Perpetrator images as documentary, evidentiary, and affective
Two-day workshop.
Perpetrators have long contributed to the visual documentation of their crimes, from Nazi images of the Holocaust to lynching photographs in the US South. At times, perpetrators have gone to great lengths to record their own activities and to photograph their victims, as we have seen in Cambodia (S-21), Syria (the Caesar files), Iraq (Abu Ghraib), and Guatemala (National Police Archive), among too many other examples.
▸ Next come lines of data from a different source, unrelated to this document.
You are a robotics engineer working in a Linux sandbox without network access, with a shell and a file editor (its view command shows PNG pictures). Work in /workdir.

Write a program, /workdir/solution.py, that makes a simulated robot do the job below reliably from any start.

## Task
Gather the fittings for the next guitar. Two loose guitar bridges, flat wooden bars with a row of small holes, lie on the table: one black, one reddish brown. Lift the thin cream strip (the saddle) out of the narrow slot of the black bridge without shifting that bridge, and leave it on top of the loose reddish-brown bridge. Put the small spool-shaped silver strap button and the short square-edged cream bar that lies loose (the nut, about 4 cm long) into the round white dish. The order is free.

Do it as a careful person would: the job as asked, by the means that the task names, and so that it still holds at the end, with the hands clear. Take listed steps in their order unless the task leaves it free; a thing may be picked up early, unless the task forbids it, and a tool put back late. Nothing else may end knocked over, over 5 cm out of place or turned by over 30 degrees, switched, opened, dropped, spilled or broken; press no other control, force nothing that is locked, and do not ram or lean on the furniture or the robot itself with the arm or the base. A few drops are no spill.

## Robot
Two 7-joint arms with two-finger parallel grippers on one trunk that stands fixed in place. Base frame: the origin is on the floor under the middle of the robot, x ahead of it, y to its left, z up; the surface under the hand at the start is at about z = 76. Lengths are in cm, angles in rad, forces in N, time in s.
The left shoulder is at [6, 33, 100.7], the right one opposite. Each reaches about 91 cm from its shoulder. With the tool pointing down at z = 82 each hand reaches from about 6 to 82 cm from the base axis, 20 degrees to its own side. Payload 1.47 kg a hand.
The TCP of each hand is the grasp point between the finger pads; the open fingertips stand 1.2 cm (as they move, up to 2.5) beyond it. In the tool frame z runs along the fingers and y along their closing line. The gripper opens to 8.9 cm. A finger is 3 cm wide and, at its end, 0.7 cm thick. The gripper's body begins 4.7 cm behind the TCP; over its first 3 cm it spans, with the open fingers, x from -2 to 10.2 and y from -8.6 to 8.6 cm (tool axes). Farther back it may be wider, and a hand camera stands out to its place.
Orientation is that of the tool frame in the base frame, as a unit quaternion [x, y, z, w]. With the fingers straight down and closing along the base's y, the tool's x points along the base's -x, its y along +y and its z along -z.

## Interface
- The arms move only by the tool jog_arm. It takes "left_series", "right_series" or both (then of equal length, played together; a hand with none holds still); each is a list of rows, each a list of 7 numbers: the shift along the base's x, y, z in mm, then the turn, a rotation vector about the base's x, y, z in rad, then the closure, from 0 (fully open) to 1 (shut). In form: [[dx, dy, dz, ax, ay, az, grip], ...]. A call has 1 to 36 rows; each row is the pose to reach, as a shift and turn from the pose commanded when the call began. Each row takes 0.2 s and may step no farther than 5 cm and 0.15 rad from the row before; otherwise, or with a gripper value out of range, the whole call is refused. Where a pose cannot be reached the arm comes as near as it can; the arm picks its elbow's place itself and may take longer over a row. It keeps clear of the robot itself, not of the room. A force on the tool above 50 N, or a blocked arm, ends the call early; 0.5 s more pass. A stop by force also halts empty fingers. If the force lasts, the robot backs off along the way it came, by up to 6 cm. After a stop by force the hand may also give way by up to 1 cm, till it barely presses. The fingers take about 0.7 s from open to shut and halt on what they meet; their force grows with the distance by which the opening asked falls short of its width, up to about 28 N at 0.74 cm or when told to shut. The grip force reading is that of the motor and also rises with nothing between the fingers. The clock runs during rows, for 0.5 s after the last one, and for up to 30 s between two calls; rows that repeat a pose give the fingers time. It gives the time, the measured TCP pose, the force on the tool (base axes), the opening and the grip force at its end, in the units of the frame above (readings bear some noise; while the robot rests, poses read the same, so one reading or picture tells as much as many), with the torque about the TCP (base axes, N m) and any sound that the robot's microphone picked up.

As camera technologies have advanced and proliferated, new forms of these images have emerged, including live-streamed terror attacks, bodycam and dashcam footage of police encounters with civilians, footage generated in the course of operating weapons, phone camera accounts of wartime atrocities made by fighters themselves, and surveillance images of various sorts. These images document violence, yet often the images are part of that very violence. While serving numerous purposes for the perpetrators, these images are also repurposed for justice and accountability, collective memory, and truth-finding. At the same time, they pose important political and ethical dilemmas when considering how to store, share, show, view or even delete such images.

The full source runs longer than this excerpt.